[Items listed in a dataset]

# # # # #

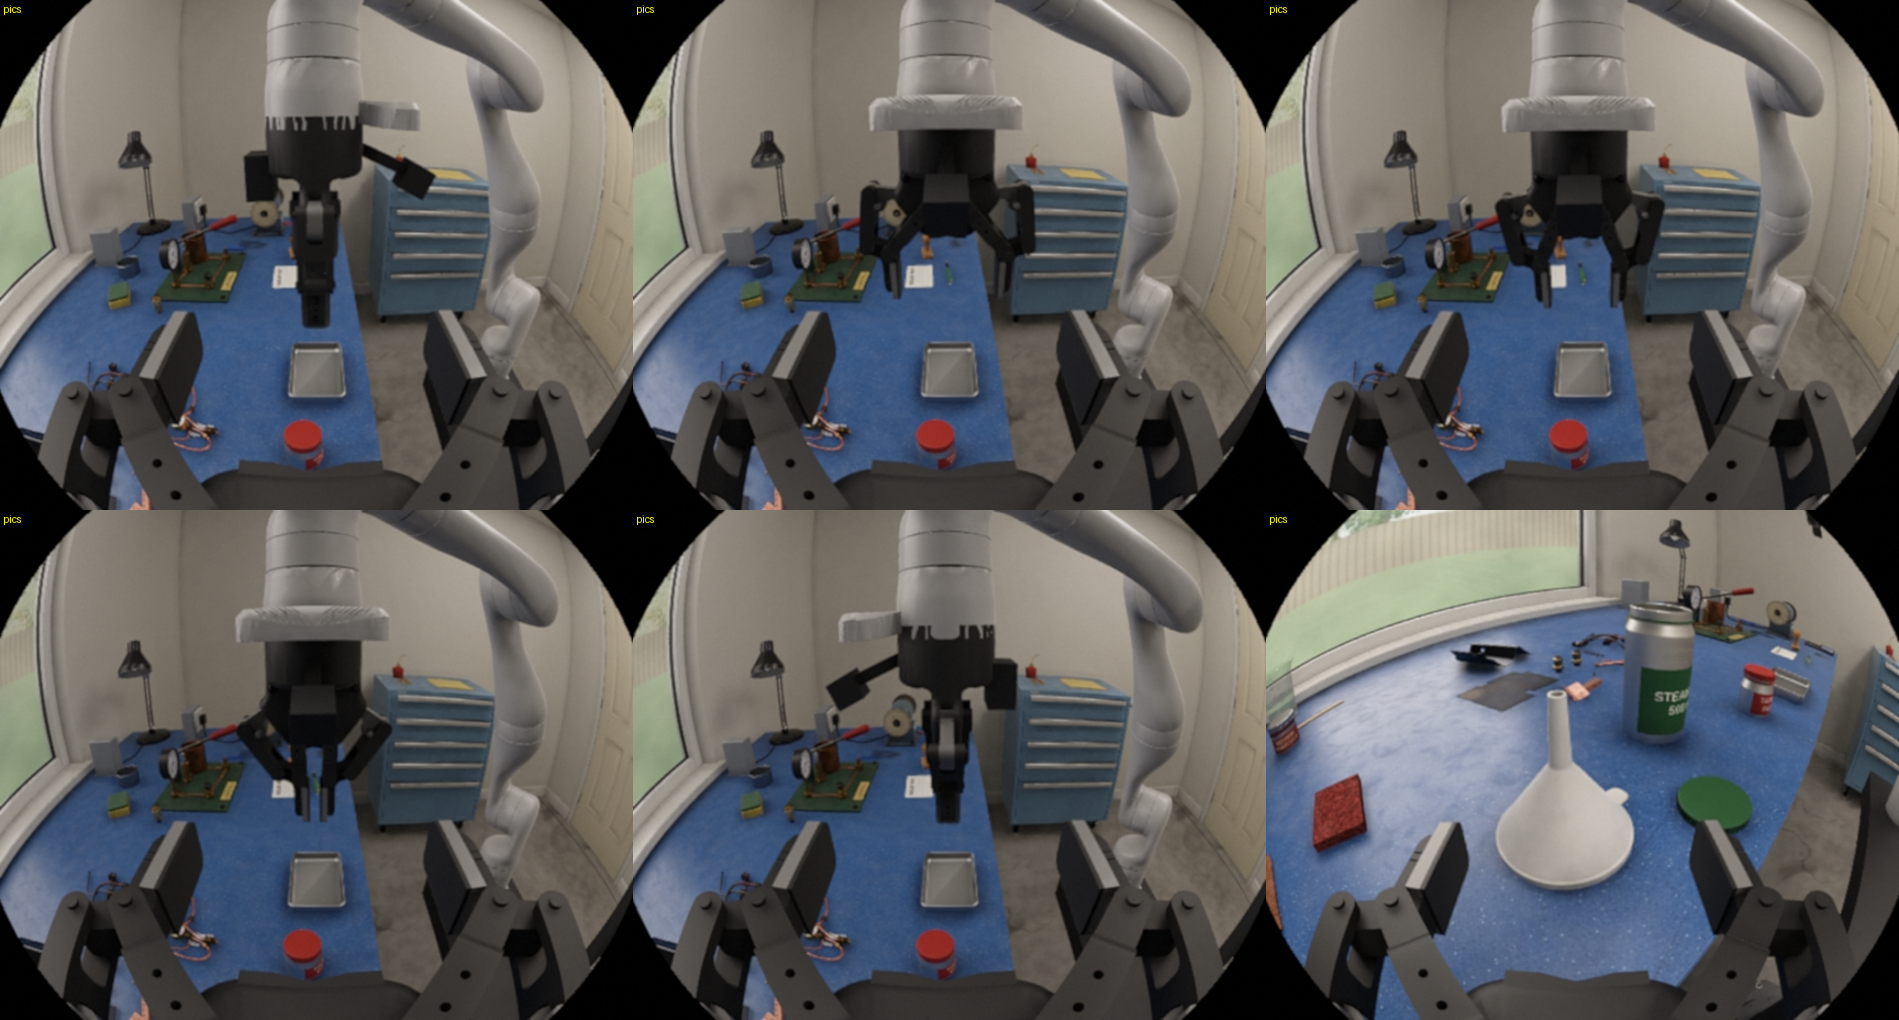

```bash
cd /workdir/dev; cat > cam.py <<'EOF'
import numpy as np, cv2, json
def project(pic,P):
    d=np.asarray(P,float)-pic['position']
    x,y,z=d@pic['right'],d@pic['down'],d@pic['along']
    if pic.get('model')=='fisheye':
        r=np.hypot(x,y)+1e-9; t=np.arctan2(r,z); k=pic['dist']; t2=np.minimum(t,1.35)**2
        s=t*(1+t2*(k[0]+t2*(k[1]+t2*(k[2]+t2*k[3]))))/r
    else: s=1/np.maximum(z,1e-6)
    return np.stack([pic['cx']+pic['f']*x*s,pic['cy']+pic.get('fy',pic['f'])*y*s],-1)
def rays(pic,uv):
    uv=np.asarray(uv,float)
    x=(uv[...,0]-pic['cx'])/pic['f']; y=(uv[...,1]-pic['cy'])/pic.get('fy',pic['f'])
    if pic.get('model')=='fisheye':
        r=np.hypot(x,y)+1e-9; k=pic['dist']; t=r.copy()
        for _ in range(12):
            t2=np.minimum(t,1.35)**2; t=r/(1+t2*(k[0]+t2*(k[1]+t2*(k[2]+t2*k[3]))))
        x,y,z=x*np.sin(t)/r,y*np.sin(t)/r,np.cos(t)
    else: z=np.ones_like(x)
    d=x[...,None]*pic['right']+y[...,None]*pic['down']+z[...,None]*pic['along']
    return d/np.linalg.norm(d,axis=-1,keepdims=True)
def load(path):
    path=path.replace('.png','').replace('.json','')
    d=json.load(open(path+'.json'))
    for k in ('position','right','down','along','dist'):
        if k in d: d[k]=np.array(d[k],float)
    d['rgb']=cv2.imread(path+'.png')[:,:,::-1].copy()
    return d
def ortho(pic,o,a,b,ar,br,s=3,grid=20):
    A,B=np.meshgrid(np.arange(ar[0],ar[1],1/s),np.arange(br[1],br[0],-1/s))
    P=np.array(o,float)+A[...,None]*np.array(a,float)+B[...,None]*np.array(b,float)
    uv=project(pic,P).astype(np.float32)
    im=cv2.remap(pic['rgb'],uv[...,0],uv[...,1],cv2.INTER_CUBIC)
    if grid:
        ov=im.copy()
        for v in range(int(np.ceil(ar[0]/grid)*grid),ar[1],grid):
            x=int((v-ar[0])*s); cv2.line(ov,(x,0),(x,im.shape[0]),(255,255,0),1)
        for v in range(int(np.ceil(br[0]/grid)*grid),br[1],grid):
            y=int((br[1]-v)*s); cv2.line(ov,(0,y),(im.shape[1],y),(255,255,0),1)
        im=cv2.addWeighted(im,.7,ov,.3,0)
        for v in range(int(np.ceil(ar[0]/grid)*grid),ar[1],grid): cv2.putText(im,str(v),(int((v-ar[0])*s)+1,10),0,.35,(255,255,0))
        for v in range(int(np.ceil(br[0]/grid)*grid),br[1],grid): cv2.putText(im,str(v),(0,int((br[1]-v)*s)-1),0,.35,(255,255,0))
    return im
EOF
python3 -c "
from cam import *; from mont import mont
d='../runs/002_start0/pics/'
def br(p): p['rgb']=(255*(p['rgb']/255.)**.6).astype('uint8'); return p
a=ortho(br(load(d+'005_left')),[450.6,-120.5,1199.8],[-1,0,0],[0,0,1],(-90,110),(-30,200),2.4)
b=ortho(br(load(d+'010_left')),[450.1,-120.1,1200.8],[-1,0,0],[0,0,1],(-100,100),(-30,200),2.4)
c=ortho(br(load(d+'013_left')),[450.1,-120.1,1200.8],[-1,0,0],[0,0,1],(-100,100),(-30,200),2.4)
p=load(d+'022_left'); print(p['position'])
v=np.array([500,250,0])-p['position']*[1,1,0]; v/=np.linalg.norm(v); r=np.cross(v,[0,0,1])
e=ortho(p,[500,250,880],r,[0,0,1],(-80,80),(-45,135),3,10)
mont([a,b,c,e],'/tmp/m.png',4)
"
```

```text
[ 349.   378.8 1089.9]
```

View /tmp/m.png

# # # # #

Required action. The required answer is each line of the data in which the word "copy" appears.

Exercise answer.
        r=np.hypot(x,y)+1e-9; k=pic['dist']; t=r.copy()
    d['rgb']=cv2.imread(path+'.png')[:,:,::-1].copy()
        ov=im.copy()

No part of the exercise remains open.